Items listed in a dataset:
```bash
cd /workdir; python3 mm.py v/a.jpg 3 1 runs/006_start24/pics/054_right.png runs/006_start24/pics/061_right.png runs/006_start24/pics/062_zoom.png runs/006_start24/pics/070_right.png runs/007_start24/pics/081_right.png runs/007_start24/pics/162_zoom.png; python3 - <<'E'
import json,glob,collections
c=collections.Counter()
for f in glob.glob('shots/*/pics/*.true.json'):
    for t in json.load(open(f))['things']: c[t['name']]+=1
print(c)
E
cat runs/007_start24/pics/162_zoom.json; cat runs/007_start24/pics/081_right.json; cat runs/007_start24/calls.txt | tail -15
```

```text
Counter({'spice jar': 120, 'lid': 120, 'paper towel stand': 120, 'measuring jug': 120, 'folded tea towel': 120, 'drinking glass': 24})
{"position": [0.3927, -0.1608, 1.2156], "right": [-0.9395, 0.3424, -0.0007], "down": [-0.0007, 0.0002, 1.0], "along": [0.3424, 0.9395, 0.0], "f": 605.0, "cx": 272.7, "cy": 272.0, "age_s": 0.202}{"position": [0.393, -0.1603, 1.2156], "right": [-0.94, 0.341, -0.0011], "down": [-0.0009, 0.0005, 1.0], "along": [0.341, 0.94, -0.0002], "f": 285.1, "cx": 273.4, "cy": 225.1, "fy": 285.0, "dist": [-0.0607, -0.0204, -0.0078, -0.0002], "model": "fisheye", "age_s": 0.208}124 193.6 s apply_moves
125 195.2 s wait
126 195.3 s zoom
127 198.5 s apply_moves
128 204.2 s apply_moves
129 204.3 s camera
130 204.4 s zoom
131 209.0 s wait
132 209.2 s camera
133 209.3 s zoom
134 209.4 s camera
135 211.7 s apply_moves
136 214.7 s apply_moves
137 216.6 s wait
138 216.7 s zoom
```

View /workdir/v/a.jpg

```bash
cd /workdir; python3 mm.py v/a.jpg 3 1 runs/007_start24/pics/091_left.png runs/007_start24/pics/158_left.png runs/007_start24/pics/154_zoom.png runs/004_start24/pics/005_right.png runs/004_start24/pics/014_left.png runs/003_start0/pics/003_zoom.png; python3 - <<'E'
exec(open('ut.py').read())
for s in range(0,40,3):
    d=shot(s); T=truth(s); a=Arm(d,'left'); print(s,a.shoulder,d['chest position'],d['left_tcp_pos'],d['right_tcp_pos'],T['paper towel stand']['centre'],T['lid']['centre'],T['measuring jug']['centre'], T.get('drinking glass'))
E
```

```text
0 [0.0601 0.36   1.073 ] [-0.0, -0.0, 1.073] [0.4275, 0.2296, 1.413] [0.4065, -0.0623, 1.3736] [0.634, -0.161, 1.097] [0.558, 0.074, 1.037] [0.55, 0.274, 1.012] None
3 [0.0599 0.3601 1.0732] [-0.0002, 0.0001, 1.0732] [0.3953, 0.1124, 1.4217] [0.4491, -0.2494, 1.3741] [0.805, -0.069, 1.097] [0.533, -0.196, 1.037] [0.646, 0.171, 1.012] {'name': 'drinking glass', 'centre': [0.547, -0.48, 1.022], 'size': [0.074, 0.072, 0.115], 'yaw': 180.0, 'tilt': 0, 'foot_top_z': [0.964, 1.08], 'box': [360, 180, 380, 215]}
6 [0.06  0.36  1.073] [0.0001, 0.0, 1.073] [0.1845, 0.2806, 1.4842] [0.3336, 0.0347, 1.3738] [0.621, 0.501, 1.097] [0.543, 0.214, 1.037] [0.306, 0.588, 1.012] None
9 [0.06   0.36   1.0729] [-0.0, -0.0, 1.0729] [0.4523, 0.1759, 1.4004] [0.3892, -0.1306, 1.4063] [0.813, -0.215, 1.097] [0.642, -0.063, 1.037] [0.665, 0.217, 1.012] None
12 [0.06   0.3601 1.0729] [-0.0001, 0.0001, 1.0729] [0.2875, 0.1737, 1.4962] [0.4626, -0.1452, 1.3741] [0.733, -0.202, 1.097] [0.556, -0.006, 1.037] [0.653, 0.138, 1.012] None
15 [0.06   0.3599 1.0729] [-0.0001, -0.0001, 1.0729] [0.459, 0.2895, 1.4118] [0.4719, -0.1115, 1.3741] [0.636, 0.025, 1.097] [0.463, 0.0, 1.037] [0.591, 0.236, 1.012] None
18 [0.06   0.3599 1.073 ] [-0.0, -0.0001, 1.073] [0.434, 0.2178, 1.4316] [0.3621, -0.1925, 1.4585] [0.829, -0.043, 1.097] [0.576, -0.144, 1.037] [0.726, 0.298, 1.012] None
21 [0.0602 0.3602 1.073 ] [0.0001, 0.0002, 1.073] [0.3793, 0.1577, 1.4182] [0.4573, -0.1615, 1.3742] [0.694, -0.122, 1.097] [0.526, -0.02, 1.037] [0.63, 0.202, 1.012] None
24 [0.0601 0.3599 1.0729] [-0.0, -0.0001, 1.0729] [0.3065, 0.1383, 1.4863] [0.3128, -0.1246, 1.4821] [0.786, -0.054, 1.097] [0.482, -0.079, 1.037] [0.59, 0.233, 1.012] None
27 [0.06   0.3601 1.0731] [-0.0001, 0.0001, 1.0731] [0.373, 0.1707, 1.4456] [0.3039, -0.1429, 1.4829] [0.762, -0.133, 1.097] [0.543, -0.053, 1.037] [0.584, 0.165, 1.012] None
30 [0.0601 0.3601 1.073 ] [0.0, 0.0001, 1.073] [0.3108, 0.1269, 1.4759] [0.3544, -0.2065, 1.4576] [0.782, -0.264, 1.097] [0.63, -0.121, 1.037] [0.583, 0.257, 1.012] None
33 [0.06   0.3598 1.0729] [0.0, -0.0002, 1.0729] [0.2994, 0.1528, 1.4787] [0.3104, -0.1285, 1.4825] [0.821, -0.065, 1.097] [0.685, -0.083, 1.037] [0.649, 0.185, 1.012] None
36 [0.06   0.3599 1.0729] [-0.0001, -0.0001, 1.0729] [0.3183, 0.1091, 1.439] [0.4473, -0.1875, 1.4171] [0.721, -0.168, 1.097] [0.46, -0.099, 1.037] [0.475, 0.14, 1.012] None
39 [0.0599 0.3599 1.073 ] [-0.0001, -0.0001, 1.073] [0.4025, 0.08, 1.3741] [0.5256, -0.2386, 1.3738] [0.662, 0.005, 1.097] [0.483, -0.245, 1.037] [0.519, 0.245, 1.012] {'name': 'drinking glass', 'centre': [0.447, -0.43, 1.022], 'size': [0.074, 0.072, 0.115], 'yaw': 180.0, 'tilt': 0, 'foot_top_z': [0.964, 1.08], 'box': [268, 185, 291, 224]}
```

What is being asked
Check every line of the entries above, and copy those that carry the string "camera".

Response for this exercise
129 204.3 s camera
132 209.2 s camera
134 209.4 s camera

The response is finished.